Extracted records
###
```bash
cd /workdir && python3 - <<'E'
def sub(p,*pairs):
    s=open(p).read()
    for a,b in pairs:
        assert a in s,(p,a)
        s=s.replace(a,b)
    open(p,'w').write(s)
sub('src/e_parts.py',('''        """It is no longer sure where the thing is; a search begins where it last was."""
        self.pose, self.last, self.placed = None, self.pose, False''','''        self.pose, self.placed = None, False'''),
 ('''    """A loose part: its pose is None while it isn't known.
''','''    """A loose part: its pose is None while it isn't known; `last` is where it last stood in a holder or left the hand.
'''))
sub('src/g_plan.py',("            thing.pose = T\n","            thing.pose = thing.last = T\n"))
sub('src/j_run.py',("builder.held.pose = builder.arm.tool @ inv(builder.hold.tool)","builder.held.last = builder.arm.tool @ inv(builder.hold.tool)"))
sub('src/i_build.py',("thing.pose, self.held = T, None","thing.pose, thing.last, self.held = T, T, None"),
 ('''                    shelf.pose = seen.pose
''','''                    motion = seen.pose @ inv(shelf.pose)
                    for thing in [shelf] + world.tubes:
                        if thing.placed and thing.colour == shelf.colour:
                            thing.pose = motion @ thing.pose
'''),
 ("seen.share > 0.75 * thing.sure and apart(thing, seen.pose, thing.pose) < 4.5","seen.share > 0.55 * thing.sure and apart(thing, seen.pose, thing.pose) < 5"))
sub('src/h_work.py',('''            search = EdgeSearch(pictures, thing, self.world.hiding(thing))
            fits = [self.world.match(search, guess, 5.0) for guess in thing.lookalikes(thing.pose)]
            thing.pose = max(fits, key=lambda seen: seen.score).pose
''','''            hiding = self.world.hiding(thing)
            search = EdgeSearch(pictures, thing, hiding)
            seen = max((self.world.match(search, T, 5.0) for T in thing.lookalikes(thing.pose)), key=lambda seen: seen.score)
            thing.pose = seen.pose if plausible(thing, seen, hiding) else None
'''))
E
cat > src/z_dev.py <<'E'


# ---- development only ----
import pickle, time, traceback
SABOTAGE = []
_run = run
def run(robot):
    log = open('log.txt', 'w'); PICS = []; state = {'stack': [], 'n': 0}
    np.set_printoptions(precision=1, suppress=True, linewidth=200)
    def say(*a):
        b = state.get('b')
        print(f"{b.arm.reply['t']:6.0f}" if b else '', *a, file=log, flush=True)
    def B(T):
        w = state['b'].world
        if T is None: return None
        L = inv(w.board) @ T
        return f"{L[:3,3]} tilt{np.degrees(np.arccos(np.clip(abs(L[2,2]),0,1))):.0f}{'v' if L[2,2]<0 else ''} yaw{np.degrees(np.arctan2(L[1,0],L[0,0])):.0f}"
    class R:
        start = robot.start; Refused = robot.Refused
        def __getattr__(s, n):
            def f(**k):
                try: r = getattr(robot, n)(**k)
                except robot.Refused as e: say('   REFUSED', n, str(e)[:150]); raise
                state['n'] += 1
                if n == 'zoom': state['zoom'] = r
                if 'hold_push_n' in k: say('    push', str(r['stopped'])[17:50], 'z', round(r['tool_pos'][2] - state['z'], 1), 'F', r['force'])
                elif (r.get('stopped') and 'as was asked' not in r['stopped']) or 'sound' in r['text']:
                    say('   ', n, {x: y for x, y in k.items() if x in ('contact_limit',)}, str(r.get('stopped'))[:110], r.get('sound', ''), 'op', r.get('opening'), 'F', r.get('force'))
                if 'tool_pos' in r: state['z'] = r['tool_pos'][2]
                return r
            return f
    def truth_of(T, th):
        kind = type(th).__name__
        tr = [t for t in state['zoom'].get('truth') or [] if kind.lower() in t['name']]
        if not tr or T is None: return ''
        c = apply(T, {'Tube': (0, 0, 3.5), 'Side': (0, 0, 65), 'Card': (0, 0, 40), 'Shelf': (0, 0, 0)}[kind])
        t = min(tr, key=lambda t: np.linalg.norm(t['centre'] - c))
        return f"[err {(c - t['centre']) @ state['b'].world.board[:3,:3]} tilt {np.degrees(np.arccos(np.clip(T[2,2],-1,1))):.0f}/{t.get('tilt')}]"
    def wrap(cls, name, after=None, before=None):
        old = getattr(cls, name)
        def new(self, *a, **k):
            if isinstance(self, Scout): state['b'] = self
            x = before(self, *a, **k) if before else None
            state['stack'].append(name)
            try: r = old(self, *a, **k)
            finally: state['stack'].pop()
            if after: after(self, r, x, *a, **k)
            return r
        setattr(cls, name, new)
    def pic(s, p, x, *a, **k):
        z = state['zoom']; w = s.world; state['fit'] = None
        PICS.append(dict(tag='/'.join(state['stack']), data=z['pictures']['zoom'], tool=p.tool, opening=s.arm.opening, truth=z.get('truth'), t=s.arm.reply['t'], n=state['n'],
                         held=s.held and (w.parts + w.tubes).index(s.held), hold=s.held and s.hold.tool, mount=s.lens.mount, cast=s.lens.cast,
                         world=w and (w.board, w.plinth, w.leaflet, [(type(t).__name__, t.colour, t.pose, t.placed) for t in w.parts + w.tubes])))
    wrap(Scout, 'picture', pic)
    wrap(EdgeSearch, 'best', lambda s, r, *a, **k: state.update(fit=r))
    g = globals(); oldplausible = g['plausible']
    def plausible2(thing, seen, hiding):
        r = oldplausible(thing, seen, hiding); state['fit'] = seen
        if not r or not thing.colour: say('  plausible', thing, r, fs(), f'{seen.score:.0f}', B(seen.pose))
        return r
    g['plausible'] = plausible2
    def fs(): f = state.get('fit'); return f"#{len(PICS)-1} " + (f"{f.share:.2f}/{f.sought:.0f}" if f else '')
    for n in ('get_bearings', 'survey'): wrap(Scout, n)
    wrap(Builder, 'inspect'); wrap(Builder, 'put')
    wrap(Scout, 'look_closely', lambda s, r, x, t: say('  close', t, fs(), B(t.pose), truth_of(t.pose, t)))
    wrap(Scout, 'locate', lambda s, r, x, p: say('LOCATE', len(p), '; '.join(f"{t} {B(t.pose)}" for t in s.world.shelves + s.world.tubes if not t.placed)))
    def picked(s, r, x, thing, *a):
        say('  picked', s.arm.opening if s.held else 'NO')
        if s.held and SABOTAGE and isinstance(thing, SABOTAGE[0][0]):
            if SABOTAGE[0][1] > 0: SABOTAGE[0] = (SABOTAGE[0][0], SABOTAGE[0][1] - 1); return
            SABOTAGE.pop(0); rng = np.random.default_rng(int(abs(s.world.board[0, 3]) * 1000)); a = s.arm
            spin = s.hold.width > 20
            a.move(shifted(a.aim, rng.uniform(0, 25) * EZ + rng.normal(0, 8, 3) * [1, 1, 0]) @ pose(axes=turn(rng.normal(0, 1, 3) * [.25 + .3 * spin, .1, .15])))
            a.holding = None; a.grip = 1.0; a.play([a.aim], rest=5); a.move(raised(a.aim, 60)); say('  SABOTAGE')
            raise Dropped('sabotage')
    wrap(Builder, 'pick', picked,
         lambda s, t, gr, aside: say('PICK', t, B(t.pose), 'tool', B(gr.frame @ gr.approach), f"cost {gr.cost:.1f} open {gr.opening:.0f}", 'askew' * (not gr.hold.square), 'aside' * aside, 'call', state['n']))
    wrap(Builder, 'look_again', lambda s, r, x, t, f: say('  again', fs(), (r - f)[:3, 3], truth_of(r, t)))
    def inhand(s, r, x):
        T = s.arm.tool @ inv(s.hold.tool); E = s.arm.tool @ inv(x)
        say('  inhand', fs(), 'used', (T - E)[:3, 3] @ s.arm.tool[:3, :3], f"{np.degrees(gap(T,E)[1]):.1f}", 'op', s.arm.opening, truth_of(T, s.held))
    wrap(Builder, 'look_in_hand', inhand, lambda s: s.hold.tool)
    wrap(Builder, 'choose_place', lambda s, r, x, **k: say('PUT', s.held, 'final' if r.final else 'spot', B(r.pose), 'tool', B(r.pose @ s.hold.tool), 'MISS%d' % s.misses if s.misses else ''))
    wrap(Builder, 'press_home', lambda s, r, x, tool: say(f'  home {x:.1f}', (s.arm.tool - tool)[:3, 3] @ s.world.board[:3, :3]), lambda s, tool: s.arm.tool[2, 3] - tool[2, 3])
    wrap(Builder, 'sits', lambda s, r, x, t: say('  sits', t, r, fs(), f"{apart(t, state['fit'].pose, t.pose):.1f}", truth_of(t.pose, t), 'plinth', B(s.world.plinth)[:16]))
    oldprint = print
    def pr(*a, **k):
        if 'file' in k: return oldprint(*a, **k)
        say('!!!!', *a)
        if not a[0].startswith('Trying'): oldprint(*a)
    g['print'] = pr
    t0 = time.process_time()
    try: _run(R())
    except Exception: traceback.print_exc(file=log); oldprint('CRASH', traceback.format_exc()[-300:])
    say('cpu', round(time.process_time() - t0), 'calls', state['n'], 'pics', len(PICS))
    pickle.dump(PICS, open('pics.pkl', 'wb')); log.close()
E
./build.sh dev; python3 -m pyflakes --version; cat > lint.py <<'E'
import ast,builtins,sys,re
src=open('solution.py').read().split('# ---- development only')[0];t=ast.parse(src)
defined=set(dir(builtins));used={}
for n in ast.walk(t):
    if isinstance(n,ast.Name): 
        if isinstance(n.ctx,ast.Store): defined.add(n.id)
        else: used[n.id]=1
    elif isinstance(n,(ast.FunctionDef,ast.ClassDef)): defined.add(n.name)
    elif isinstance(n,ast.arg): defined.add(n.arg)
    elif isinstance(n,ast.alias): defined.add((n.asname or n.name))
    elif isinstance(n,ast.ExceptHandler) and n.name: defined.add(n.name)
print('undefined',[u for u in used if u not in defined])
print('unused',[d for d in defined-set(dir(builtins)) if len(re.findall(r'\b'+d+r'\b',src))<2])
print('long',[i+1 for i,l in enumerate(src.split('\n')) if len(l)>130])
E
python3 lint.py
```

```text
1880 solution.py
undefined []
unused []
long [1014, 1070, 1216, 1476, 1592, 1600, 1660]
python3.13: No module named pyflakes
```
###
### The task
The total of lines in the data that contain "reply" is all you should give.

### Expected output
2